We also do not really care about $p(x)$ since it will be a normalizing constant. The only ingredient left is $p(x|H_1)$. The trick is to consider the likelihood function as being obtained from a parametric integral: $$ p(x|H_i) = \int d\theta \pi(\theta) p(x|H_i;\theta)$$ In this case, the statistical model is Bernoulli trials, with a prior probability on $\theta$, $\pi(\theta)$. Since we're not given any information on what the distribution might be, we can assume $\pi(\theta)=\text{Uniform}(0,1)$ (contrast to the other extreme case in $H_0$, where we have precise prior knowledge of $\theta$: $\pi(\theta) = \delta(\theta-0.5)$).

Once you flip the coin, you can evaluate the likelihood ratio

$$B_{01}(x) = \frac{p(x|H_0)}{\int_0^1 p(x|H_1;\theta)\times 1 d\theta}$$

and also update your posterior probabilities

$$p(H_0|x) = \tfrac{1}{c}0.5\times0.5,$$ $$p(H_1|x) = \tfrac{1}{c}0.5\times\int_0^1 p(x|H_1;\theta)\times1 d\theta,$$

where $c$ is a normalizing constant that only depends on the data $x$ (i.e., the result of the coin toss).

You can also obtain the posterior distribution for $\theta$ under $H_1$, $\pi(\theta|x,H_1)$. At this point, I will describe this for a more general case than observing the outcome of a single coin toss.

Batch Updating

The evolution of this distribution after $n$ coin tosses with $n_h$ heads and $n_t$ tails is

$$\pi(\theta|x=\{n_h ,n_t\}) = \frac{\theta^{n_h-1}(1-\theta)^{n_t-1}}{\text{B} (n_t,n_f)}$$

where the normalizing constant $\text{B}(n_t,n_f)$ is the Beta distribution. This is called the conjugate prior of the binomial distribution, which is itself the distribution for more than one coin toss.

Stray notes

• We were lucky to have the posterior distribution for $\theta$ under $H_1$ be analytically tractable. Not all statistical models have this feature, and require Monte Carlo sampling. See, for instance, this post on CV.
• I have simulated this problem in MATLAB and watched the behaviors of the posteriors. Not surprisingly, the posteriors become more erratic when ground truth is $H_1$ with $\theta$ close to $0.5$.
• It is not entirely clear to me how to deal with the original problem with four hypotheses (above post).
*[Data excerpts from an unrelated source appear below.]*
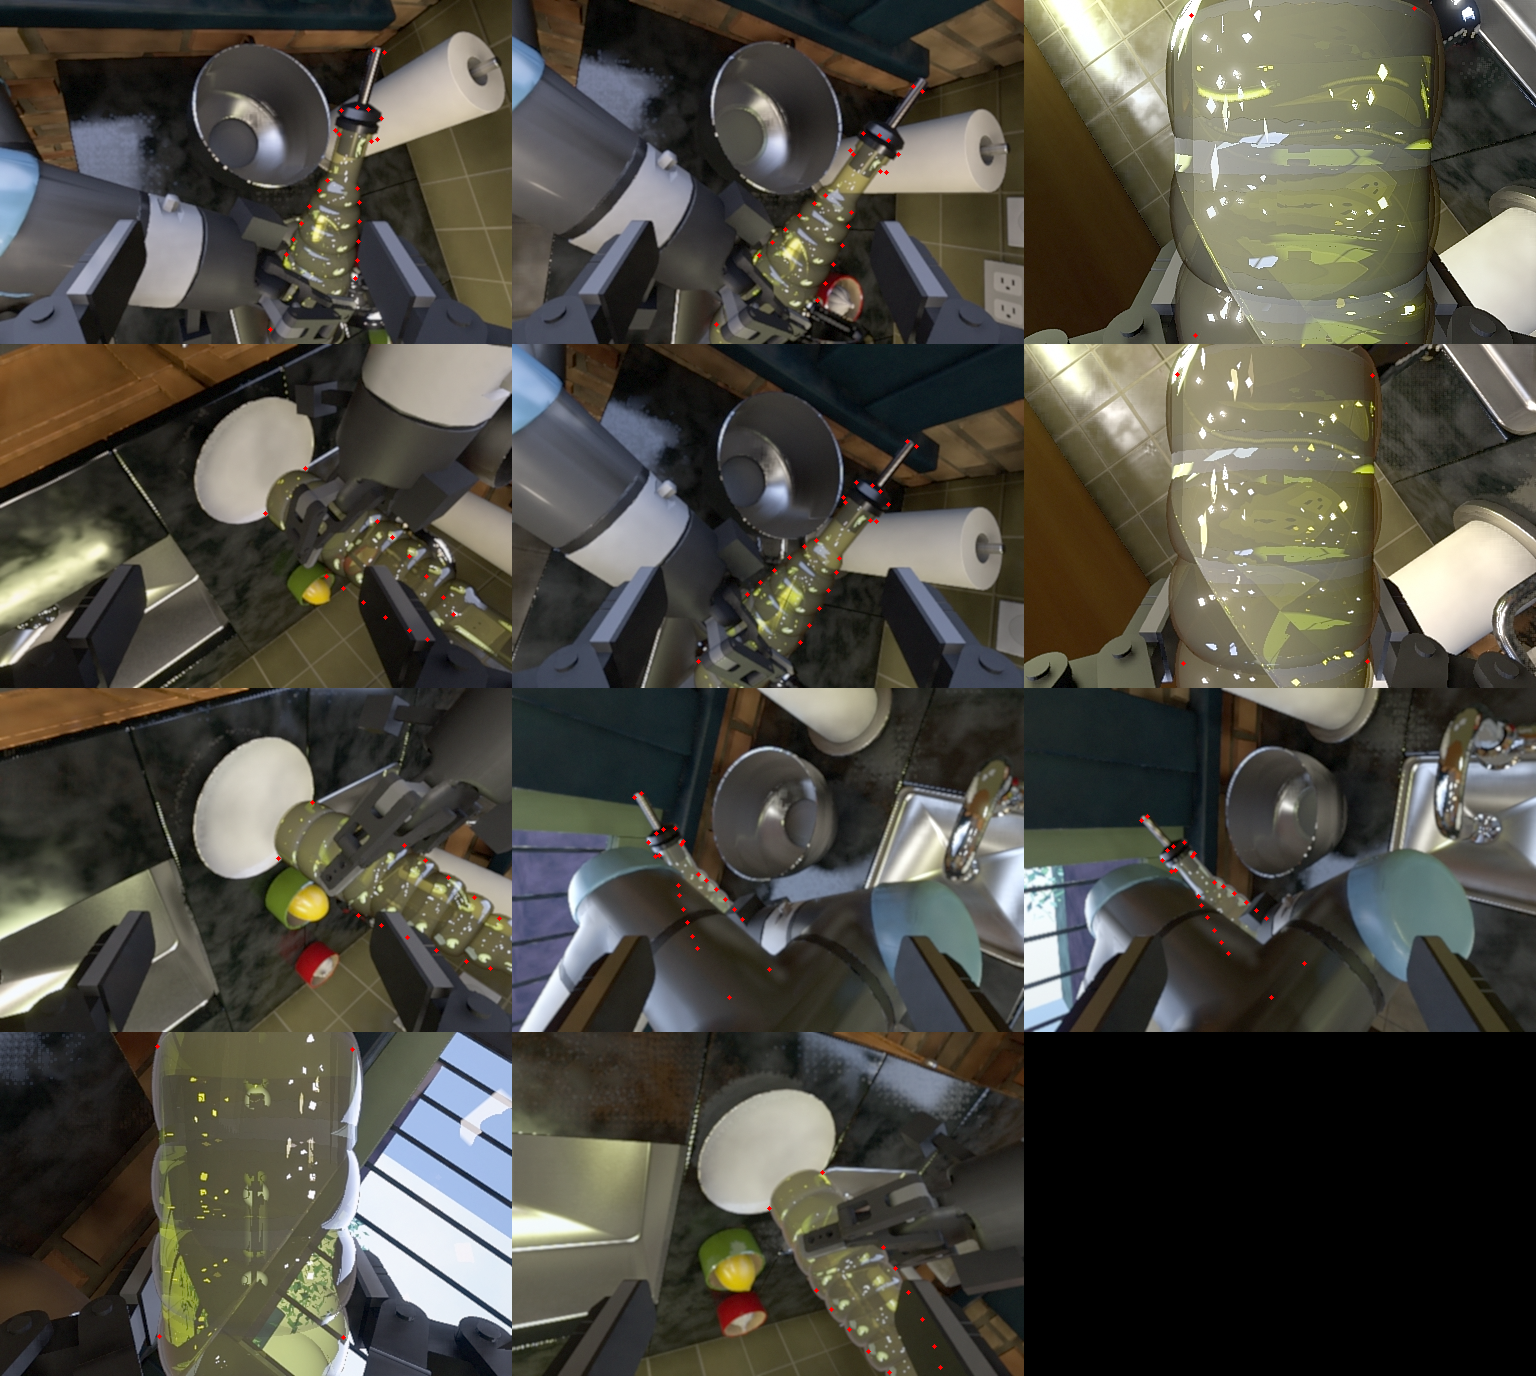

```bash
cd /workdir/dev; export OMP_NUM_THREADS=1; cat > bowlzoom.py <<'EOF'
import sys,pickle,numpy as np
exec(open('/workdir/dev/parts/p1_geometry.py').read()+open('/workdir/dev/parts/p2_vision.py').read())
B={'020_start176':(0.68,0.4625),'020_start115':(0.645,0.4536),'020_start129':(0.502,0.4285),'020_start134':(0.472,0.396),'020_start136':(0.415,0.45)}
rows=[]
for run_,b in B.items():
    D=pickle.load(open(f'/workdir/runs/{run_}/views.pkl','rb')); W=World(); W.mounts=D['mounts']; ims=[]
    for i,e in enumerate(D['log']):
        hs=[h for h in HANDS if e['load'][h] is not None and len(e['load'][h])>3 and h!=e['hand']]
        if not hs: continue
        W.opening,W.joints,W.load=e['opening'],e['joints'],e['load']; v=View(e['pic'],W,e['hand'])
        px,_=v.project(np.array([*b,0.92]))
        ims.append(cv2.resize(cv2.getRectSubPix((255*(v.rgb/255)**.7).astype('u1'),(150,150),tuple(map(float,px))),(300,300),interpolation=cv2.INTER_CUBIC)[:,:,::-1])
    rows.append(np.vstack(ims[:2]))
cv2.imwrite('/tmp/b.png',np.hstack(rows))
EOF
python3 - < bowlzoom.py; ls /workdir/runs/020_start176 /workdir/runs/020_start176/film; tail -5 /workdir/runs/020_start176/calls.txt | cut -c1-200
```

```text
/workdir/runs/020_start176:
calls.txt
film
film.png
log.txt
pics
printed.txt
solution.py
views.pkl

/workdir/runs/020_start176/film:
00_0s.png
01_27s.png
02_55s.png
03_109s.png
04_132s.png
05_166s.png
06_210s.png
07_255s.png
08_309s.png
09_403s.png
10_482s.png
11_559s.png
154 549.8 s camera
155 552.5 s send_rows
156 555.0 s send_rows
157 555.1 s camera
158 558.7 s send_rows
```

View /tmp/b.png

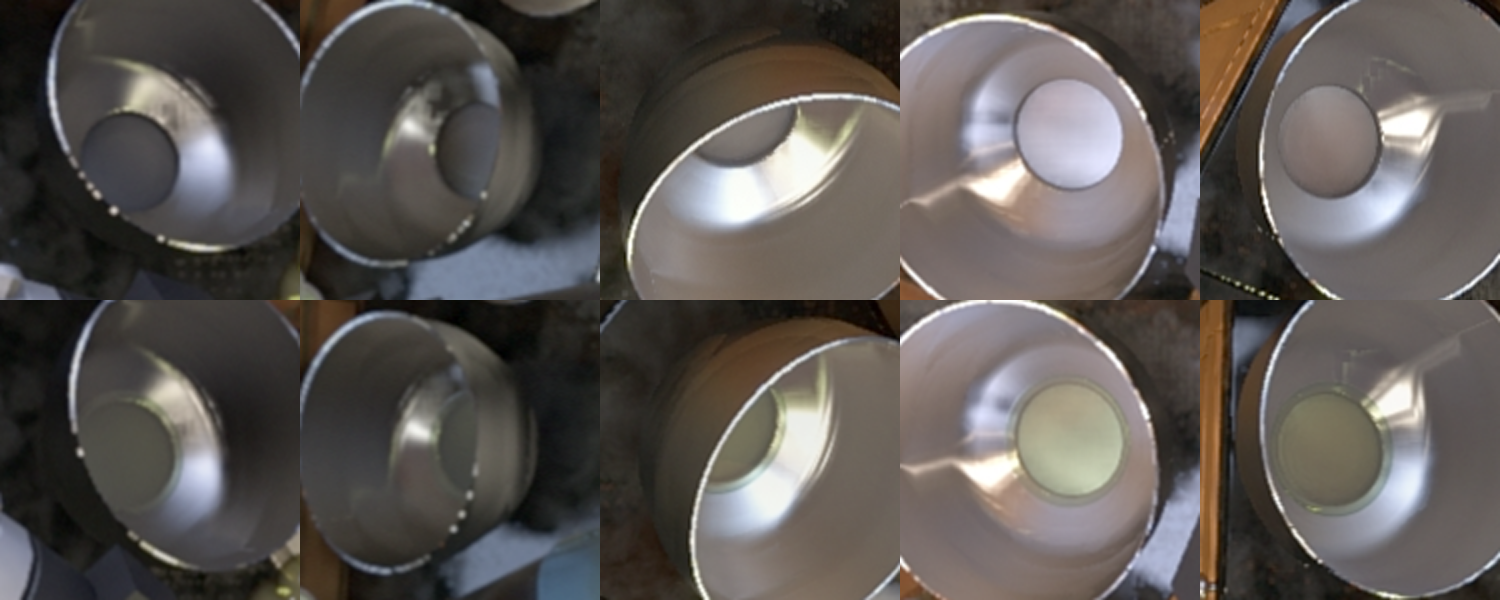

But it seems reasonable to start with a broader categorization $p(H_4) = p(H_1\cup H_2 \cup H_3)=0.5$ and then further specifying individual hypotheses in a tree structure.
• The notes from Jim Berger's lectures at CBMS's conference on Model Uncertainty and Multiplicity at UCSC were extremely helpful in clarifying these concepts.
• In light of the fact that I answered my own question, I would like to amend my previous "Thanks for reading" to "Thanks for not downvoting," and I hope (perhaps in vain) that my laziness in attempting to make the internet do my homework for me is atoned for by my diligence in following up on the question and transmitting my findings to the community.